Struggled to recall where I was, how I had come to be there. The room was Bratislava or Belgrade or Berlin, and I was…

a man who loved…

a woman who said…

something.

I looked in my wallet, found a name, found I didn’t care. I had no interest in my face or my nature. I was someone, from somewhere, who happened to be myself. For whatever that was worth.

Dawn was a grey tinge around the edge of the curtains, a sucking out of colour from the room.

Coyle lay still, breathing steadily, heartbeat level. I washed my face in the polished sink, left the key to the room again in the pot by the elevator and went out to find New York’s rush hour.

 

The Subway.

On the express you slide along the plastic seats with the deceleration of the train. The escalators
clack
irritatingly as you descend; the ticket barriers have a nasty bite as they open and close around you.

I rode the rush-hour train and, when the crowd was substantial enough, I

jumped

and jumped

and jumped again

moving without motion

leaving my body far behind.

Coyle was awake when I returned to the hotel, watching the news.

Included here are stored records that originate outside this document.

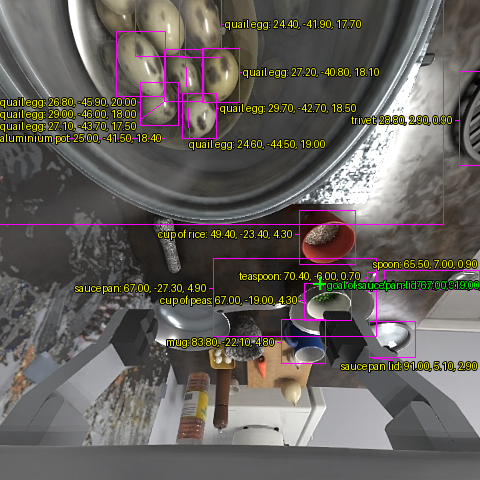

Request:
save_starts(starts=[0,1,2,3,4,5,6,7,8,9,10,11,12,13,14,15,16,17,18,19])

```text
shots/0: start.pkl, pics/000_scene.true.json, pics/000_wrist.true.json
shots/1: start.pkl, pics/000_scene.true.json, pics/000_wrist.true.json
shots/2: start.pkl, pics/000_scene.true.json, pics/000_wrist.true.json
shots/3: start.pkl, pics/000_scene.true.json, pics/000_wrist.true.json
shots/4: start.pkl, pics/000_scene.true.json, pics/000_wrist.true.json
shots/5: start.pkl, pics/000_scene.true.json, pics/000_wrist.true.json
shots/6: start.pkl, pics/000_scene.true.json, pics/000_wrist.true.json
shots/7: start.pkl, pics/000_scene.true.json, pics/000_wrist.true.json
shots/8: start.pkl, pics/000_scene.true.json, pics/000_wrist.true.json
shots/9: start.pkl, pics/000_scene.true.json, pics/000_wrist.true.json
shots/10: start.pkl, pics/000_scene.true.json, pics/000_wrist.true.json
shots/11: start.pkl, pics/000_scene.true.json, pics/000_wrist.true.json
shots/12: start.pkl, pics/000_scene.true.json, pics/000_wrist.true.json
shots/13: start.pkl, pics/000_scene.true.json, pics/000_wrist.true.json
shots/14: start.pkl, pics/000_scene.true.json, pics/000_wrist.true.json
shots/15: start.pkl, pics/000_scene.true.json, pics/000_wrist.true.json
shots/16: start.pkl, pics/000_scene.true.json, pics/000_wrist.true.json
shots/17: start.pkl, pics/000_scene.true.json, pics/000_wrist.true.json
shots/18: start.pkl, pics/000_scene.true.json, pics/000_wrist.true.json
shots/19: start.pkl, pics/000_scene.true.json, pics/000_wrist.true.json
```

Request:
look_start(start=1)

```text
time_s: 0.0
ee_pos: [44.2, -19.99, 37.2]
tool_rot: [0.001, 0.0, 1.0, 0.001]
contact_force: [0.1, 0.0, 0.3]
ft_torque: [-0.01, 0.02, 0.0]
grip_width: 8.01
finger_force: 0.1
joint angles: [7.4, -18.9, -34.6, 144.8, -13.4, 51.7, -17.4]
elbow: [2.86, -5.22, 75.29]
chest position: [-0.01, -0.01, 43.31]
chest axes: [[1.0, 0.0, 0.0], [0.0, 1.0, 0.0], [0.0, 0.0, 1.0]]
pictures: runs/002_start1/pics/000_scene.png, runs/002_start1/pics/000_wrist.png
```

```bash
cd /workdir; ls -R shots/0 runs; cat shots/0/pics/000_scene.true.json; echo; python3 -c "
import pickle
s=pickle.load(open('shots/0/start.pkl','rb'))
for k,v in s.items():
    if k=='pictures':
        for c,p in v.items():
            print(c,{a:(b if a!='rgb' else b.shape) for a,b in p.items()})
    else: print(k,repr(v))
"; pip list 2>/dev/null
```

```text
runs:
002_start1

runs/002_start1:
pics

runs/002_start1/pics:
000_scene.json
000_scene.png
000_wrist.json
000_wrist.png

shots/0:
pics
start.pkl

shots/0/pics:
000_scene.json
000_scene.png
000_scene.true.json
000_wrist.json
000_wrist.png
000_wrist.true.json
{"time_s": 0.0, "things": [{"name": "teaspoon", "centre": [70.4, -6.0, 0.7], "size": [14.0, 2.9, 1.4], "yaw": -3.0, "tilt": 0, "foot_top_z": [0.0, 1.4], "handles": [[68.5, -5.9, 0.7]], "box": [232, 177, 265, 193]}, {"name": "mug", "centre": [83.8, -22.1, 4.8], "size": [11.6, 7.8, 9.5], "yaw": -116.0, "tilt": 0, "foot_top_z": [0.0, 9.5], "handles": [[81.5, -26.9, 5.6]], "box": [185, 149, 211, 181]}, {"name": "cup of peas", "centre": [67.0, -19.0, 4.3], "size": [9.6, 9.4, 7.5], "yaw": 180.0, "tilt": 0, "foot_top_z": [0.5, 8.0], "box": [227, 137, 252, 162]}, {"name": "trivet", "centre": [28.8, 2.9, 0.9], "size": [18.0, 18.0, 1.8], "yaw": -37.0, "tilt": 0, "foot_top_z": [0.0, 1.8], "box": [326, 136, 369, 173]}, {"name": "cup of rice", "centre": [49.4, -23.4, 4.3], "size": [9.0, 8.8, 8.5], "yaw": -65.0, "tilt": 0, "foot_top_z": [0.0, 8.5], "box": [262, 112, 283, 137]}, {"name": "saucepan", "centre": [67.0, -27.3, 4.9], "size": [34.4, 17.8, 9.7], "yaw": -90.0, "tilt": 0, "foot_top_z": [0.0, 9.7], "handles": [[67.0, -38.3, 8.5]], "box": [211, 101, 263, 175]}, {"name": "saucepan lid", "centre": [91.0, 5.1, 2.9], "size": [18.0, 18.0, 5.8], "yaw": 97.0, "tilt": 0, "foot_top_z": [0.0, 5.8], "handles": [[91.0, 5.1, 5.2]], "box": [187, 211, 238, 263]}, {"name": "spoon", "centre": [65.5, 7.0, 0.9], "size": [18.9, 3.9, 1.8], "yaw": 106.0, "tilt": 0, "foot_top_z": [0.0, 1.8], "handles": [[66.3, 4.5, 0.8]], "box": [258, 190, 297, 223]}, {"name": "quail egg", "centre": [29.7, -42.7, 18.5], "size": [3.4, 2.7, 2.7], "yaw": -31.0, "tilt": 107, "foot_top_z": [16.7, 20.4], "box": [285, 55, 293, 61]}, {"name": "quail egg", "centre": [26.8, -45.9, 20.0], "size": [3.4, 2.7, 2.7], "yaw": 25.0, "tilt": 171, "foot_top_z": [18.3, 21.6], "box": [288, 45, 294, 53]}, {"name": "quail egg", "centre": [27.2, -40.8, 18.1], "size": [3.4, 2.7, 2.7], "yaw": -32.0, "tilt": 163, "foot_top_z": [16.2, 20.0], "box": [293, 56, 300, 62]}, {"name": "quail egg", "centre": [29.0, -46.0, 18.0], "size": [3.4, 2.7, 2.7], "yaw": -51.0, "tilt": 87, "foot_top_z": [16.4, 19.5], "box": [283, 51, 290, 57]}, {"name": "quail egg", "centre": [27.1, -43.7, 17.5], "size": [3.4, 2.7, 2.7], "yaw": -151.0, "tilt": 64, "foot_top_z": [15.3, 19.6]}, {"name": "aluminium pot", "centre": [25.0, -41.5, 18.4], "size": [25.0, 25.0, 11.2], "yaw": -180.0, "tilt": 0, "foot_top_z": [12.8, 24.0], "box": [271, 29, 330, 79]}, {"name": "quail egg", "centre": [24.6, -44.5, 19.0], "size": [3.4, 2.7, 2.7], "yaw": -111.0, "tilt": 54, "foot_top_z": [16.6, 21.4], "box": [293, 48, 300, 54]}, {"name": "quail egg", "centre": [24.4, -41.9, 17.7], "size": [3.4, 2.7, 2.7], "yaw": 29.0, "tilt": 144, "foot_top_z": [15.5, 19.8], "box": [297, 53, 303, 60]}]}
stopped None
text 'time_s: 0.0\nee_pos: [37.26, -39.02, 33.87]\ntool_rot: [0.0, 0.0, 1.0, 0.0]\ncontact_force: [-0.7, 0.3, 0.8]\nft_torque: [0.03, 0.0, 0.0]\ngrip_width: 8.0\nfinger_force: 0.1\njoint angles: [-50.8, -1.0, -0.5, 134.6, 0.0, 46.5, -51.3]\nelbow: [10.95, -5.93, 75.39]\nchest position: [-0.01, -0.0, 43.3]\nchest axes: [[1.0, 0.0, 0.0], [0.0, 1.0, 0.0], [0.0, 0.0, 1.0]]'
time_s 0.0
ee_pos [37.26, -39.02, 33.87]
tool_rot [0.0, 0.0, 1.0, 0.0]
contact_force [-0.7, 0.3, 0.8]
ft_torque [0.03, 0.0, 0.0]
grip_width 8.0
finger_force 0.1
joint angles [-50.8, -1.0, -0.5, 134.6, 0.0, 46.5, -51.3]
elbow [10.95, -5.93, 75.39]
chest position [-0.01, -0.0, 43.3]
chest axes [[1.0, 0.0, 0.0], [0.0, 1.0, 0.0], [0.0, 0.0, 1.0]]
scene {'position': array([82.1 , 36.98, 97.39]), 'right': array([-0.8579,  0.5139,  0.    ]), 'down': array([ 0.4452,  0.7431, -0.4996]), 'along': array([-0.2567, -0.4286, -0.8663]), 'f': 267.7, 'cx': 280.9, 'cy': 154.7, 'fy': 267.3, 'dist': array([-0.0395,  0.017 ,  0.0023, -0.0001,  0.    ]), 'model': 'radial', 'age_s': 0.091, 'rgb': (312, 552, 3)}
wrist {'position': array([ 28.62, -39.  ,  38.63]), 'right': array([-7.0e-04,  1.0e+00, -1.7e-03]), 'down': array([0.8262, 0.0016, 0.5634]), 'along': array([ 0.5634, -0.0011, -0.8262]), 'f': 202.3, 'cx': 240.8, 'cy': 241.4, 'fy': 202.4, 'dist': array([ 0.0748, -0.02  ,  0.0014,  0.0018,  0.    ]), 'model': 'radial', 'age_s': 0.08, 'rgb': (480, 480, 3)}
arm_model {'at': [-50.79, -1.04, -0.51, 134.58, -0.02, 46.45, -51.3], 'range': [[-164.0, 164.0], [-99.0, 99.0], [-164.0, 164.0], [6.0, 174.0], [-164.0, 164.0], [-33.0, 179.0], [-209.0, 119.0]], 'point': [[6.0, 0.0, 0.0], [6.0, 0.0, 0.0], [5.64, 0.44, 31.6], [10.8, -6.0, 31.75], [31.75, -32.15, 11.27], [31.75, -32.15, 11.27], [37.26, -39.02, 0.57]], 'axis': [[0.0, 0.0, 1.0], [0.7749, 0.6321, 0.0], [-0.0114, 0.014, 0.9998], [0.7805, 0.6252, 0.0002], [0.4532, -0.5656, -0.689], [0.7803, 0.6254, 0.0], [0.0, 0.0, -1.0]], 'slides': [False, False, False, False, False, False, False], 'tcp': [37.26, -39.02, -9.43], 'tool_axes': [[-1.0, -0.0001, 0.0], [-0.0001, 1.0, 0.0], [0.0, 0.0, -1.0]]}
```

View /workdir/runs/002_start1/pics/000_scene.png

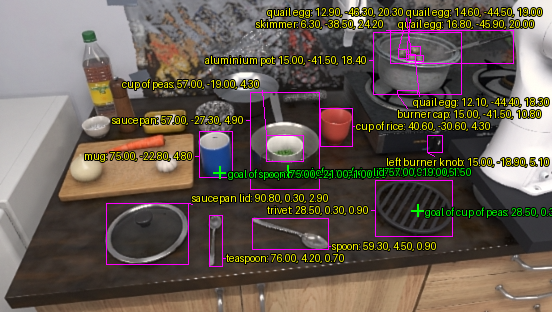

The news was loud, opinionated and local. In the land of the free you are free to say whatever you want, regardless of whether you have anything to say.

I was the porter again, and as I shuffled in with a tray of fruit and croissants, I said, “I can’t stay in this boy long – how are you feeling?”

Coyle’s fingers unconsciously fumbled at the dressing over his shoulder. “Crap. But not too crap.”

“Feel like food?”

“I’ll give it a go.”

He gave it a go and asked for more.

I said, “I really need to let this body get on with its work.”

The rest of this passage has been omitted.